Weimin Zhang tenta entender a utopia espiritualista de Chang, artista aferrado à história cultural de seu país e à Natureza, que viveu 20 anos no Brasil, sem aprender o português. E que sempre sonhou regressar à sua terra natal. Não regressou ao país de Mao Tse-Tung, mas foi viver na China insular (Taiwan), onde morreria aos 84 anos.

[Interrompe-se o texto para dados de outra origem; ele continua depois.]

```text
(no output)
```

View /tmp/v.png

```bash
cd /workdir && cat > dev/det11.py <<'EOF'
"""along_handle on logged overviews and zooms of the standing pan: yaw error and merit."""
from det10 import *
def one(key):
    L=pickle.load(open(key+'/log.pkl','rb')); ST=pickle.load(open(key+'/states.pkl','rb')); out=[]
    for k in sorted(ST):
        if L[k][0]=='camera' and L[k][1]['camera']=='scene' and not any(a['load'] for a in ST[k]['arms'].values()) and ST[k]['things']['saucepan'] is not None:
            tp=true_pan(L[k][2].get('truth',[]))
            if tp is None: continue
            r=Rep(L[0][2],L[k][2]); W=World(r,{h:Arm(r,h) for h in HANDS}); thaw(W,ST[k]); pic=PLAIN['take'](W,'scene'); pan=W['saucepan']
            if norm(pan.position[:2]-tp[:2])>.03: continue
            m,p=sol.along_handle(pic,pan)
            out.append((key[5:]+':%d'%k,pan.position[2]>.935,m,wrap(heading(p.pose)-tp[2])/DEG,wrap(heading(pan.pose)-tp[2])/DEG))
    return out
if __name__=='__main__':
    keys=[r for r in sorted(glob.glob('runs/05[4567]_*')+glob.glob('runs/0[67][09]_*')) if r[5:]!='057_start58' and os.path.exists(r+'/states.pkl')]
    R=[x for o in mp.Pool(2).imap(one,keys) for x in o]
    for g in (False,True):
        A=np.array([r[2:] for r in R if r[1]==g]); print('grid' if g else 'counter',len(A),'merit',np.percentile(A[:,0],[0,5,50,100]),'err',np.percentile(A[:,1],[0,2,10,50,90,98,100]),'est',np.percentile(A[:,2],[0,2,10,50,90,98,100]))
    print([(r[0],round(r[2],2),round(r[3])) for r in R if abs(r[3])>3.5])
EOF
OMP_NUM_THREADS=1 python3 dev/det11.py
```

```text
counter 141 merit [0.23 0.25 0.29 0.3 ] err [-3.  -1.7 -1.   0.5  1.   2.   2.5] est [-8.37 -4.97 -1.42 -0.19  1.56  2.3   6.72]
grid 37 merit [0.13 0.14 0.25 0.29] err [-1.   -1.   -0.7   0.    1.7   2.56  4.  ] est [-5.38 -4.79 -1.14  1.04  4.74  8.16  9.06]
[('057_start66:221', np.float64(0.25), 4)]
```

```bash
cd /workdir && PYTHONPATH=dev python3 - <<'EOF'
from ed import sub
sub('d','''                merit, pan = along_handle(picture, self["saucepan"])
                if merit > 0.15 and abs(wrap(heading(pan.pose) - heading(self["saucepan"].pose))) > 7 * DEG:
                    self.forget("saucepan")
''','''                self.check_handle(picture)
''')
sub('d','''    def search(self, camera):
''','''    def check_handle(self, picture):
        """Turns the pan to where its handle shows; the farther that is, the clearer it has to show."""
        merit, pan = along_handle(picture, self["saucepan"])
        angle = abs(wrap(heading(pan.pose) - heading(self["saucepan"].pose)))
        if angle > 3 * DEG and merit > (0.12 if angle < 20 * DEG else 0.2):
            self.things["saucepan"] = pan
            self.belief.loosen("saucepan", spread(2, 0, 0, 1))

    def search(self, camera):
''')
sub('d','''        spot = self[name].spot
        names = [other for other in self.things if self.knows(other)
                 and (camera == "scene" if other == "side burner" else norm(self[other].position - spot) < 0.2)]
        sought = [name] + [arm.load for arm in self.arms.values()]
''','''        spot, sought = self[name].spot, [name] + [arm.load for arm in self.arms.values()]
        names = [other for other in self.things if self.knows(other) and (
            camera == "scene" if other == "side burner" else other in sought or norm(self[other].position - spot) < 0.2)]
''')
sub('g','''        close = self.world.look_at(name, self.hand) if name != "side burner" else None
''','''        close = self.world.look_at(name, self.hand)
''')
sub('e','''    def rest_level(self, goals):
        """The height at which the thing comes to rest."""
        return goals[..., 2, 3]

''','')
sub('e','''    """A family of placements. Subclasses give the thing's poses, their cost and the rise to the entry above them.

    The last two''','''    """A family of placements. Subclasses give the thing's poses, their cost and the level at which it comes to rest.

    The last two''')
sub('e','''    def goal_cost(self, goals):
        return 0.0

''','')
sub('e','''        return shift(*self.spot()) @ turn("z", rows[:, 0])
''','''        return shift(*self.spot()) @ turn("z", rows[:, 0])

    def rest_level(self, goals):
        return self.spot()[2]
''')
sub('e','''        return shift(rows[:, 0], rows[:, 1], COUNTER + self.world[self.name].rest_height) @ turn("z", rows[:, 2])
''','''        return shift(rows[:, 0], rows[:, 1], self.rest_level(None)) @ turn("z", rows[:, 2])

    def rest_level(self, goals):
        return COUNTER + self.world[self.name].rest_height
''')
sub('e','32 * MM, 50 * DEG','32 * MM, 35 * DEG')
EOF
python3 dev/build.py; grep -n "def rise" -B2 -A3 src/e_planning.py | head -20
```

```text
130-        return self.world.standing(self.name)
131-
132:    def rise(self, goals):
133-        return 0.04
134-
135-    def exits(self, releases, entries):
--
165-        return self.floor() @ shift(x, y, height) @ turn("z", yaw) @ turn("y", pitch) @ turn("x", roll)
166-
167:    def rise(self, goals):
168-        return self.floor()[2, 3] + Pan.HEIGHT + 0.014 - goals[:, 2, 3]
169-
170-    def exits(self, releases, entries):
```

O documentário norte-americano, que traz dezenas de obras do artista e ricas imagens em movimento colhidas nos mais diversos arquivos (europeus, chineses, estadunidenses), deve servir, agora, para chamar a atenção de argentinos, brasileiros e chineses (da China continental e socialista, inclusive) pela rica obra de Chang Dai-Chien, o chinês nascido em Sichuan, que sonhou com a integração harmoniosa do Ocidente com o Oriente. E que, em San Francisco, na Califórnia, causou frisson entre os hippies, fascinados por sua imagem zen-budista.

Cena de “Jacó Guinsburg, um Intelectual em Cena”

Voltemos ao filme de Evaldo Mocarzel. A primeira parte de “Um Intelectual em Cena” é fascinante. Uma sequência de fotos insere o garotinho, depois rapaz, na comunidade judaica paulistana. Ele estuda, trabalha como tecelão e vai se ligando a artistas e intelectuais de esquerda. Com muito bom humor e discurso arrebatador (coloquial e divertido mesmo), Jacó Guinsburg relembrará amigos como Antonio, Anatol Rosenfeld, Décio de Almeida Prado, Sábato Magali, Paulo Emílio Salles Gomes…

Evaldo, que (quase) abriu mão do principal ofício de seu personagem – o de notável editor e criador da Perspectiva – estava decidido a explorar o Guinsburg que pensou o teatro, escreveu críticas teatrais e foi professor da EAD. E aí a coisa complica.

Por mais que Jacó seja coloquial e simpático, o debate teatral pesa. Centrado apenas em longuíssima (embora excelente) entrevista do judeu-paulistano, o espectador se ressente da falta de imagens. Se fôra avarento no curto trecho dedicado à Perspectiva (nenhuma capa, nem de “Balanço da Bossa”, nem dos livros de Umberto Eco!), Evaldo continua avarento mesmo navegando no terreno das artes cênicas.

Por que não usou, pelo menos, imagens em movimento de Stanislavski, Meyerhold e da vanguarda construtivista soviética?

Por sorte, o filme introduz em suas sequências finais a imagem luminosa de Dona Guita. Articuladíssima, ela imantada nossa atenção com sua fala também coloquial, afetiva e inteligente. E demostra que Jacó teve em casa uma interlocutora à sua altura.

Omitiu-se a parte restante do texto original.